26.07.2016 – Coesfeld (eigener Bericht). Gegen 4.20 Uhr geriet in der Nacht in einer Lagerhalle einer Recyclingfirma ein größerer Haufen Plastik und Kunststoff in Brand. Hierbei handelt es sich um Abfälle, die üblicherweise in der gelben Tonne landen (DSD/Duales System Deutschland. Laut Kreisbrandmeister Christoph Nolte brannten rund 150 bis 200 Kubikmeter dieses Materials, wodurch sich sehr hohe Temperaturen entwickelt haben. „Es handelt sich um ein Feuer mit erheblicher Zerstörungsrate“, so Nolte.

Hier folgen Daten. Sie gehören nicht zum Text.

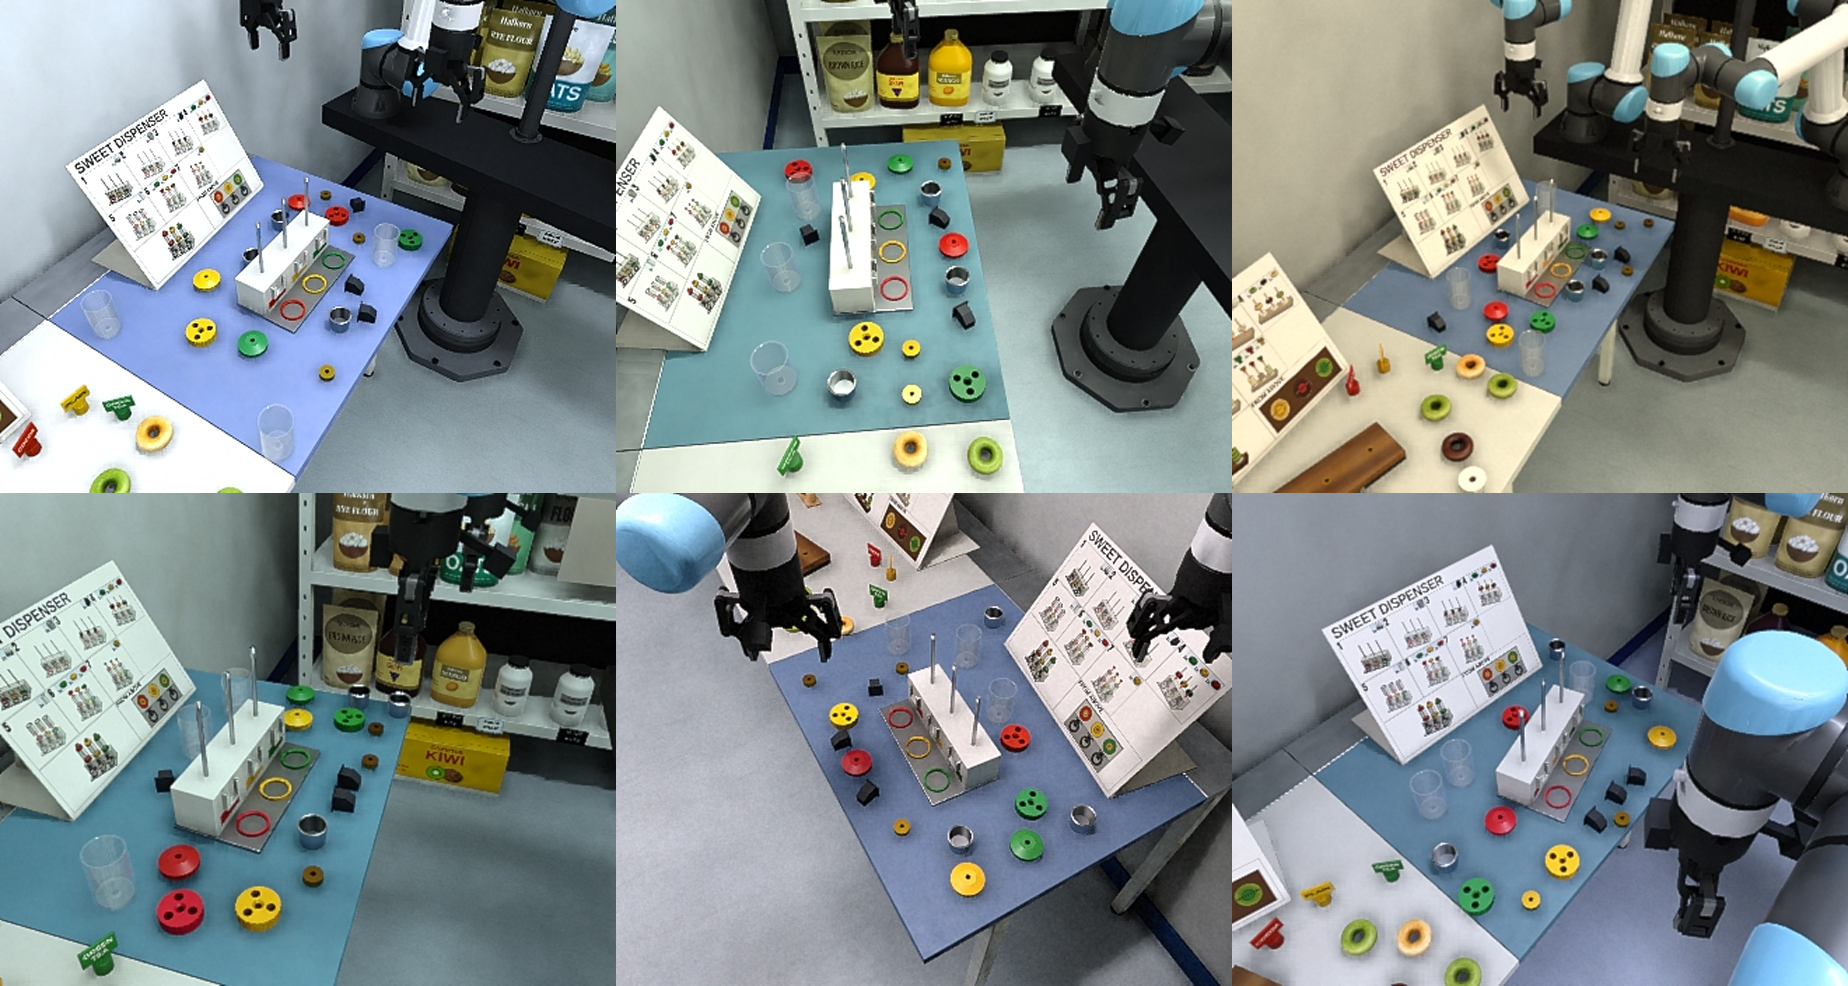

Die automatische Brandmeldeanlage hatte rechtzeitig Alarm gegeben. Gleichwohl waren aufgrund der Hitzeentwicklung die großen elektrisch betriebenen Tore der Halle nicht mehr zu öffnen, so dass sie mit Hilfe eines Radladers eingerissen werden mussten. Die Feuerwehr Coesfeld rückte mit vier Löschzügen und rund 80 Einsatzkräften an. Zur Messung der Schadstoffe in der Luft wurde auch der ABC-Zug des Kreises Coesfeld alarmiert. „Eine Gefahr für die Bevölkerung besteht allerdings nicht. Das können wir gesichert sagen“, so Kreisbrandmeister Christoph Nolte.